2. Prove that for any $2\le n \in \mathbb{N}$ there exists positive integers $a_1,a_2,\cdots,a_n$ such that $\forall i\neq j: \text{gcd}(a_i,a_j) = 1$ and $\forall i: a_i \ge 1402$ and the given relation holds. $$[\frac{a_1}{a_2}]+[\frac{a_2}{a_3}]+\cdots+[\frac{a_n}{a_1}] = [\frac{a_2}{a_1}]+[\frac{a_3}{a_2}]+\cdots+[\frac{a_1}{a_n}]$$
Problem
Source: 2023 Iran MO 2nd round
Tags: number theory
18.05.2023 05:27
Just use $n!-1,2(n!)-1,\cdots, n(n!)-1$.
18.05.2023 09:36
See here.....
19.05.2023 17:02
gghx wrote: Just use $n!-1,2(n!)-1,\cdots, n(n!)-1$. $\forall i: a_i \ge 1402$
20.05.2023 05:03
gghx wrote: Just use $n!-1,2(n!)-1,\cdots, n(n!)-1$. Following this hint we let $$a_i = i\cdot k! - 1$$and choose $k$ sufficiently large such that $k > n$ and $a_i \geq 1402$ for all $1 \leq i \leq n$. Check that for all $i > j$ $$(a_i, a_j) = (i\cdot k! - 1, j\cdot k! - 1) = ((i - j)\cdot k!, \, j\cdot k! - 1) = (i-j,\, j\cdot k! - 1) = 1$$where the last equality follows from the fact that $i - j < n < k$ and $i-j \mid k!$. Then for $1 \leq i \leq n-1$ we have $$0 < \frac{a_{i}}{a_{i+1}} = \frac{i\cdot k! - 1}{(i+1)\cdot k! - 1} < 1$$which makes $\Big\lfloor \frac{a_{i}}{a_{i+1}} \Big\rfloor = 0$ for all such $i$. Since $$\frac{a_{n}}{a_{1}} = \frac{n\cdot k! - 1}{k! - 1} = n + \frac{n - 1}{k! - 1} \in (n, n+1)$$we get $\Big\lfloor \frac{a_{n}}{a_{1}} \Big\rfloor = n$. So, the LHS of the given equation is $n$. Next, observe that for $2 \leq i \leq n-1$ we have $$\frac{a_{i + 1}}{a_{i}} = \frac{(i + 1)\cdot k! - 1}{i\cdot k! - 1} = 1 + \frac{k! }{i\cdot k! - 1} \in (1, 2)$$which makes $\Big\lfloor \frac{a_{i + 1}}{a_{i}} \Big\rfloor = 1$ for all such $i$. Since $$0 < \frac{a_{1}}{a_{n}} = \frac{k! - 1}{n\cdot k! - 1} < 1$$we get $\Big\lfloor \frac{a_{1}}{a_{n}} \Big\rfloor = 0$. Finally, note that $$\frac{a_{2}}{a_{1}} = \frac{2\cdot k! - 1}{k! - 1} = 2 + \frac{1}{k! - 1} \in (2, 3)$$and this gives us $\Big\lfloor \frac{a_{2}}{a_{1}} \Big\rfloor = 2$. Combining all these we get that the RHS of the given equation is also $n$.
29.05.2023 10:56
Also it could be solved by using the fact that for each $2\leq N $ there exist a prime number between $N$ and $2N$. (known as Chebyshev's theorem)
30.06.2023 11:50
Seems like no one mentioned it before.

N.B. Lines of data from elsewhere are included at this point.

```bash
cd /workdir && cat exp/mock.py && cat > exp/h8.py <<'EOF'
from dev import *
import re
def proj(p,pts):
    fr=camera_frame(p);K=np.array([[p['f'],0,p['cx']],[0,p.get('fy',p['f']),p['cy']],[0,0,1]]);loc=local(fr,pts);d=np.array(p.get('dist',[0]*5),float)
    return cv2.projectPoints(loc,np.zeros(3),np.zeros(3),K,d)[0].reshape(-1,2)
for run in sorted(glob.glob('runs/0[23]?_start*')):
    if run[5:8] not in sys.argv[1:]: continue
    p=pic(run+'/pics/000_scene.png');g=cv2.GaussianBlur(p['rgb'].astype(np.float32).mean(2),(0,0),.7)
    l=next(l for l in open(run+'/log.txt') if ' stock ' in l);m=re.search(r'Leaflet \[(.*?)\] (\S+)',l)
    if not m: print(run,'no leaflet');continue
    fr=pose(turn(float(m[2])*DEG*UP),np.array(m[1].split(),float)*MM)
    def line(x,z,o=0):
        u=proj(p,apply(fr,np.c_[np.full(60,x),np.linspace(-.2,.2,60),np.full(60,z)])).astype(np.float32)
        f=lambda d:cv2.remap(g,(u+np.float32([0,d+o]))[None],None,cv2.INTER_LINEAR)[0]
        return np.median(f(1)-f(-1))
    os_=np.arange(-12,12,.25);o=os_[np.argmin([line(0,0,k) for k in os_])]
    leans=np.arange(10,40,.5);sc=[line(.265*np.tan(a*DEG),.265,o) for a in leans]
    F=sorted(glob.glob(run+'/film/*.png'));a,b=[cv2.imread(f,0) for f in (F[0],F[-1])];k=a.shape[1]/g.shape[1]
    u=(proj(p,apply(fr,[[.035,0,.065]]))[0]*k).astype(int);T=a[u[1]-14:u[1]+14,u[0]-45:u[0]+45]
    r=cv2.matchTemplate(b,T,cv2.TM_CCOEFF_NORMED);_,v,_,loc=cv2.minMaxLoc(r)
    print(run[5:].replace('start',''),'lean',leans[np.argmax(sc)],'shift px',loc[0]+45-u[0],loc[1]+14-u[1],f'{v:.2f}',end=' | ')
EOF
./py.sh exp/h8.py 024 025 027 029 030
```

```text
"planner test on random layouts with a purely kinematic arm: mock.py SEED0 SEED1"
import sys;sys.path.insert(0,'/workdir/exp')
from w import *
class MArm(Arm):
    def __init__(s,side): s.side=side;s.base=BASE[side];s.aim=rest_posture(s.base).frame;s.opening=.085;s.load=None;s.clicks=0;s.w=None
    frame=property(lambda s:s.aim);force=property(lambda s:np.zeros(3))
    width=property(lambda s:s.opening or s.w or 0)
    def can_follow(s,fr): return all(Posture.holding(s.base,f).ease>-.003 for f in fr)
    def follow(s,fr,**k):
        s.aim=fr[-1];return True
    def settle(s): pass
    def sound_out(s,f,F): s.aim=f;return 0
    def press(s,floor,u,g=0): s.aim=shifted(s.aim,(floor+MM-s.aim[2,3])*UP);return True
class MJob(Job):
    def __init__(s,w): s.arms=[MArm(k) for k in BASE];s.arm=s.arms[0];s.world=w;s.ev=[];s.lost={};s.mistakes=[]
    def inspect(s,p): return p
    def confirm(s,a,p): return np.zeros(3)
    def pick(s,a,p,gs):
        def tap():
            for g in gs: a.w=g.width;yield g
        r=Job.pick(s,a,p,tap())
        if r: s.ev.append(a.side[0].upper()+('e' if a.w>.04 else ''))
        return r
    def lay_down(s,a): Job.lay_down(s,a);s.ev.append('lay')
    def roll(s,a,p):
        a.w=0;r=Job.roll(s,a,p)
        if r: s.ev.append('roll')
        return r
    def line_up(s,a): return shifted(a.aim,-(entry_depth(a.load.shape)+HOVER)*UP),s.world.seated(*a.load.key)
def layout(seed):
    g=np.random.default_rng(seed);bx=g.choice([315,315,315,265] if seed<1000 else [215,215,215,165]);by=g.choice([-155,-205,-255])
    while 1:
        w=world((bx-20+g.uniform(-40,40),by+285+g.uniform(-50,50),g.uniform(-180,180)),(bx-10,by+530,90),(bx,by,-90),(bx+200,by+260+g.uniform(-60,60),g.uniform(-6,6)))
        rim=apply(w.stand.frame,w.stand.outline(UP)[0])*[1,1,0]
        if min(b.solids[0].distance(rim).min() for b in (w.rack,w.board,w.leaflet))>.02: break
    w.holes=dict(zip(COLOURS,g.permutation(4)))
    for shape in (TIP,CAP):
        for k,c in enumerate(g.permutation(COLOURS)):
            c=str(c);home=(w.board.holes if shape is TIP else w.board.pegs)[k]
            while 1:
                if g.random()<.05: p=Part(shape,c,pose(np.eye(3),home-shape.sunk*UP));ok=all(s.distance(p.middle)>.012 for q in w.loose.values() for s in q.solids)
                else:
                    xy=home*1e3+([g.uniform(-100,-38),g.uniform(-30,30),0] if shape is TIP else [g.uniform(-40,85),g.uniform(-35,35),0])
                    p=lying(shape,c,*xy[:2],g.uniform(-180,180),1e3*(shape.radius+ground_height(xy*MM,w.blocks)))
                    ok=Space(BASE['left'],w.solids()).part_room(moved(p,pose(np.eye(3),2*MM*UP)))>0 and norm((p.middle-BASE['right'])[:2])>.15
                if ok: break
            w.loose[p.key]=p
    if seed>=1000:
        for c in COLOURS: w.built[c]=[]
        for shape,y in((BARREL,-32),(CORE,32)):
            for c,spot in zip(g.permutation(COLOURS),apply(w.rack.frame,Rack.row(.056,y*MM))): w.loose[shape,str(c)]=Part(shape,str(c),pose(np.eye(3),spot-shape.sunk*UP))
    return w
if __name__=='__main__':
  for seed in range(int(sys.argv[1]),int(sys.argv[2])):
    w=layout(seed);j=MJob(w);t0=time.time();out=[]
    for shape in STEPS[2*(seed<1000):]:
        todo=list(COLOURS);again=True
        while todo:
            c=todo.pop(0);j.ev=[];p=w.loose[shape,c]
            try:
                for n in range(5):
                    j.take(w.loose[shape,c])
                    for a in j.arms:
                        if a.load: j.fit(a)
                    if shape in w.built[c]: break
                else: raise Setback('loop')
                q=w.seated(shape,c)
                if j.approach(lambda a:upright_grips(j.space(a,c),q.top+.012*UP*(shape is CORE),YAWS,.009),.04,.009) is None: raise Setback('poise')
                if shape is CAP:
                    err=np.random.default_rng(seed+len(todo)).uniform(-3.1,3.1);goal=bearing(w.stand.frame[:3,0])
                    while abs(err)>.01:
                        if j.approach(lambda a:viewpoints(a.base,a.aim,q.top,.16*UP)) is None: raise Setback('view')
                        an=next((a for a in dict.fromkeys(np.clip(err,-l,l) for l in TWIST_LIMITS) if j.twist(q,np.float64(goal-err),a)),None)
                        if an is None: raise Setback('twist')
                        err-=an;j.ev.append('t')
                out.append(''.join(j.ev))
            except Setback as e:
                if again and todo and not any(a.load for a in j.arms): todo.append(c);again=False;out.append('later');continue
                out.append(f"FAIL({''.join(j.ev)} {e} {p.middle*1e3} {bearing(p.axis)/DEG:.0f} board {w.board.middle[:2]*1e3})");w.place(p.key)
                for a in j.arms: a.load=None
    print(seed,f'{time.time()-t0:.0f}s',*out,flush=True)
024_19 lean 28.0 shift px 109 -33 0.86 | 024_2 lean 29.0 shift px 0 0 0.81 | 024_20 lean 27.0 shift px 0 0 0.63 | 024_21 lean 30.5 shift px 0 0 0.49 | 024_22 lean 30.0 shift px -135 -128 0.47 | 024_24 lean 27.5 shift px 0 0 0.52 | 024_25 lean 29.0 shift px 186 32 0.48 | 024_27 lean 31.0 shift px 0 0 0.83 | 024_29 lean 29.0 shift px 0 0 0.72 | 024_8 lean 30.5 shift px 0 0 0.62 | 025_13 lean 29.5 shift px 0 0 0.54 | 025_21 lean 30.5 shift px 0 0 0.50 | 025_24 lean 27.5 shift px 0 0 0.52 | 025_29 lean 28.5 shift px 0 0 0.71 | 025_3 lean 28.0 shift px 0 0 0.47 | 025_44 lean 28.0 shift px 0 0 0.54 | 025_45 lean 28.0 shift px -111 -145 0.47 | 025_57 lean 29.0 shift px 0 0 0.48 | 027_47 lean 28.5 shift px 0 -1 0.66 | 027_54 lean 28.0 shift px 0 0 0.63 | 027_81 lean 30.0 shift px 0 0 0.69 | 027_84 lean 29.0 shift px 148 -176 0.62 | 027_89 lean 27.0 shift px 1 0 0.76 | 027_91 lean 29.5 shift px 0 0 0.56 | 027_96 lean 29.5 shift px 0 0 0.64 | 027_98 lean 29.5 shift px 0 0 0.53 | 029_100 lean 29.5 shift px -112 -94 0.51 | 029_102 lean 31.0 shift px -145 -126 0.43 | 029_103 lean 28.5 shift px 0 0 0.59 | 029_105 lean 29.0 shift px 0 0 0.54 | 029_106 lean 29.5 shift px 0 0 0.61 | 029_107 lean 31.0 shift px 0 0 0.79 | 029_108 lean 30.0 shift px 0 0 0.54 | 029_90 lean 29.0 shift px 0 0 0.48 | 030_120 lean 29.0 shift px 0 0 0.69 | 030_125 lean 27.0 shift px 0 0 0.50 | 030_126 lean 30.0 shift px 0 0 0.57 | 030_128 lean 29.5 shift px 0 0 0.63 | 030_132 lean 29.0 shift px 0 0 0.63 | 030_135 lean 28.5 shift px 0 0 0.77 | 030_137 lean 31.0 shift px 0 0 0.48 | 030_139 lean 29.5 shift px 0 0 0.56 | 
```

There exists a solution by induction, if someone is interested in, he/she can post the solution by induction.
08.04.2024 22:29
cefer wrote: $((i - j)\cdot k!, \, j\cdot k! - 1) = (i-j,\, j\cdot k! - 1) $ . What's the reason for that?
08.04.2024 23:04
AgentC wrote: cefer wrote: $((i - j)\cdot k!, \, j\cdot k! - 1) = (i-j,\, j\cdot k! - 1) $ . What's the reason for that? Because $k!$ divides $j\cdot k!$ which means $(k!, j\cdot k! - 1) = 1$.